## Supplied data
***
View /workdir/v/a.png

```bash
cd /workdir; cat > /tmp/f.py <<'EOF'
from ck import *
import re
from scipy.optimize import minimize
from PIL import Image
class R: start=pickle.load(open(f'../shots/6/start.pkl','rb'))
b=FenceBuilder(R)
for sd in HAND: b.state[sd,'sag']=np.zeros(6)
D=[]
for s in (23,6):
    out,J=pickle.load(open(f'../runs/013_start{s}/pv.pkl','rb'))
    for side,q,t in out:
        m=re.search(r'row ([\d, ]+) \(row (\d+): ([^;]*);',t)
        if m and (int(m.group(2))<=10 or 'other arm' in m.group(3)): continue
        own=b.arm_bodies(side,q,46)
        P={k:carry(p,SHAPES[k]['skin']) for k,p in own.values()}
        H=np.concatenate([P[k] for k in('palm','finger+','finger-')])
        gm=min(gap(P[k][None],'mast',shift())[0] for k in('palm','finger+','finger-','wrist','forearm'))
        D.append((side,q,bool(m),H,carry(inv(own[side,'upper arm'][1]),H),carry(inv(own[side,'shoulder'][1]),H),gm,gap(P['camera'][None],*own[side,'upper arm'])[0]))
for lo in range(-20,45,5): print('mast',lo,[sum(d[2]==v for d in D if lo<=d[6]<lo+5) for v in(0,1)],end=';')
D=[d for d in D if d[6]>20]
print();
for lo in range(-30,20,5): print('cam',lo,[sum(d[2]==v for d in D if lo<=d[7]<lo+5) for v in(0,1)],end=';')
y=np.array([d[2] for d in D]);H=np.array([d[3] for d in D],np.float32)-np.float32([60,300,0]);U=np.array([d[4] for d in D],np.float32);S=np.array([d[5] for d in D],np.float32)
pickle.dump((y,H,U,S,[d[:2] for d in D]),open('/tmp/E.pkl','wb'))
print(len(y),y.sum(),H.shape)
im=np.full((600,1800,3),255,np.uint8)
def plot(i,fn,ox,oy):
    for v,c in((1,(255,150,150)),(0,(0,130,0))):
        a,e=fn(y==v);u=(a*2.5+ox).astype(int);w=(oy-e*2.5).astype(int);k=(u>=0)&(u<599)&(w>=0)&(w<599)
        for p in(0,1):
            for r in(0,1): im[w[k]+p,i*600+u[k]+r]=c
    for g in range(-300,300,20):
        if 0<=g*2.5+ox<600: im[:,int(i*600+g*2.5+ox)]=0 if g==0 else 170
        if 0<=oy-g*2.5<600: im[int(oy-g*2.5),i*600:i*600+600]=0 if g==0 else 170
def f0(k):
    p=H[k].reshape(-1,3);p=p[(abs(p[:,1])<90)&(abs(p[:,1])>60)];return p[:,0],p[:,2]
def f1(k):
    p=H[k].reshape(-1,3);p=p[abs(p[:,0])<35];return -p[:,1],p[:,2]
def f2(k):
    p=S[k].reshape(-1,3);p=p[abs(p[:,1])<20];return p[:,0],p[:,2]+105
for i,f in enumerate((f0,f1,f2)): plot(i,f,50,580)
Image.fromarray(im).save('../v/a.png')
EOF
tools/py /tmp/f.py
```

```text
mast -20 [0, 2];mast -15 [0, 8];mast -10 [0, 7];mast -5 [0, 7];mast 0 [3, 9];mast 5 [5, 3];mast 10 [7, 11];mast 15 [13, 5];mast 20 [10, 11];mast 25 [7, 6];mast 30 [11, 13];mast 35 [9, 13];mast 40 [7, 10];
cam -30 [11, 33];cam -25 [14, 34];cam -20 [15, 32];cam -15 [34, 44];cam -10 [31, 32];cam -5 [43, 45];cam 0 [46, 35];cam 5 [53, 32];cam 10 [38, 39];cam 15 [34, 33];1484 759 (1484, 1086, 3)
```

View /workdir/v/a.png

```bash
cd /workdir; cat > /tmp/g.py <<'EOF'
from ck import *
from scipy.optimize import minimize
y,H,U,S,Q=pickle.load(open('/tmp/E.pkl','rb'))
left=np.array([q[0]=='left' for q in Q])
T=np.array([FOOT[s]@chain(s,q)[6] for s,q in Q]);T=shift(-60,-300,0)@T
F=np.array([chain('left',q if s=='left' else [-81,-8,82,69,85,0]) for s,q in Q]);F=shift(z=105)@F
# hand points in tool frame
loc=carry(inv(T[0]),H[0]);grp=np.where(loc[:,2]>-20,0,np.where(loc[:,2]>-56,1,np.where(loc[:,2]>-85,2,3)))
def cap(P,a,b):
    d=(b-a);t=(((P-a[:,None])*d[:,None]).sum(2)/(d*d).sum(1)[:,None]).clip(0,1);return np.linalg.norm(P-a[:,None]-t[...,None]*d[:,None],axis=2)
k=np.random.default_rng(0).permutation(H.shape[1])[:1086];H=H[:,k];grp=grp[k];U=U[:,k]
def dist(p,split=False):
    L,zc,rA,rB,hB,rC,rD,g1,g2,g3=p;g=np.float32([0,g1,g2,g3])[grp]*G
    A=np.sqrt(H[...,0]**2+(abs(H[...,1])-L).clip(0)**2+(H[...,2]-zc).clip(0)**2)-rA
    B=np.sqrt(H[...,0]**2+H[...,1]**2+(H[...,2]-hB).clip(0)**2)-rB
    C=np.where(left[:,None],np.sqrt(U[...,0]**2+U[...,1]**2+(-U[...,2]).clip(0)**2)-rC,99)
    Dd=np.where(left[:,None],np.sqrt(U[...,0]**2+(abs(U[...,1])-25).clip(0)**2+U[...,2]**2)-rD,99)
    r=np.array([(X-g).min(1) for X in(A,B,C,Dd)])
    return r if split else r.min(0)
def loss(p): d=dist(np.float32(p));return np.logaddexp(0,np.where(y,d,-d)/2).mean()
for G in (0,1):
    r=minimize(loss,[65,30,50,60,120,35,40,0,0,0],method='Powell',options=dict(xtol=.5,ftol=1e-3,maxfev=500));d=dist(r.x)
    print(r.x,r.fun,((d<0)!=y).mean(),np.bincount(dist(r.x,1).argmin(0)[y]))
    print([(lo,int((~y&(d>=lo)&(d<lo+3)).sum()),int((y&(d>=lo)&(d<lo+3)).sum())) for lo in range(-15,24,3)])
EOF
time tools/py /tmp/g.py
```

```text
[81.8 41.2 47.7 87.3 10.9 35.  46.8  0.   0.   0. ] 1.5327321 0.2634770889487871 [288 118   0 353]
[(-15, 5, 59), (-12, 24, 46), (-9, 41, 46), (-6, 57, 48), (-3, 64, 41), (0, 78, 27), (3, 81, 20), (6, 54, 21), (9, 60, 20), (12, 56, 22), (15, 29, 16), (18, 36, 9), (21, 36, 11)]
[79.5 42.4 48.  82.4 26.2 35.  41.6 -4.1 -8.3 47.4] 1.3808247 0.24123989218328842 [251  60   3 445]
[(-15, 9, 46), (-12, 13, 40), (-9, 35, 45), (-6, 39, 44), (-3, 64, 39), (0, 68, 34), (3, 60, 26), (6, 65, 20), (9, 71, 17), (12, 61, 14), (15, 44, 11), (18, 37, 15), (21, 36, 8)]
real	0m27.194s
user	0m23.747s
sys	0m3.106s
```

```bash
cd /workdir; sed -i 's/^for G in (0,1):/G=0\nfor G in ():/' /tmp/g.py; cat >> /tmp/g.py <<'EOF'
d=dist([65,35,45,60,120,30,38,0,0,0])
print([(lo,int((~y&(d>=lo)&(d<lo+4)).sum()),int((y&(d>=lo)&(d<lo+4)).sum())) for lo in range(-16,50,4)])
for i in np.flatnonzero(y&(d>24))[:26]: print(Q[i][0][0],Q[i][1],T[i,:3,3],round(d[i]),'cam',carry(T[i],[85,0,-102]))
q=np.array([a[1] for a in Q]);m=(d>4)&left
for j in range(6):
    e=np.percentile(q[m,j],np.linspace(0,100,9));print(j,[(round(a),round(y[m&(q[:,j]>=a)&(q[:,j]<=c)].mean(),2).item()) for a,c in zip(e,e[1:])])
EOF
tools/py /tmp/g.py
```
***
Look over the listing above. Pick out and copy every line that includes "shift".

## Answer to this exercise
        gm=min(gap(P[k][None],'mast',shift())[0] for k in('palm','finger+','finger-','wrist','forearm'))
T=np.array([FOOT[s]@chain(s,q)[6] for s,q in Q]);T=shift(-60,-300,0)@T
F=np.array([chain('left',q if s=='left' else [-81,-8,82,69,85,0]) for s,q in Q]);F=shift(z=105)@F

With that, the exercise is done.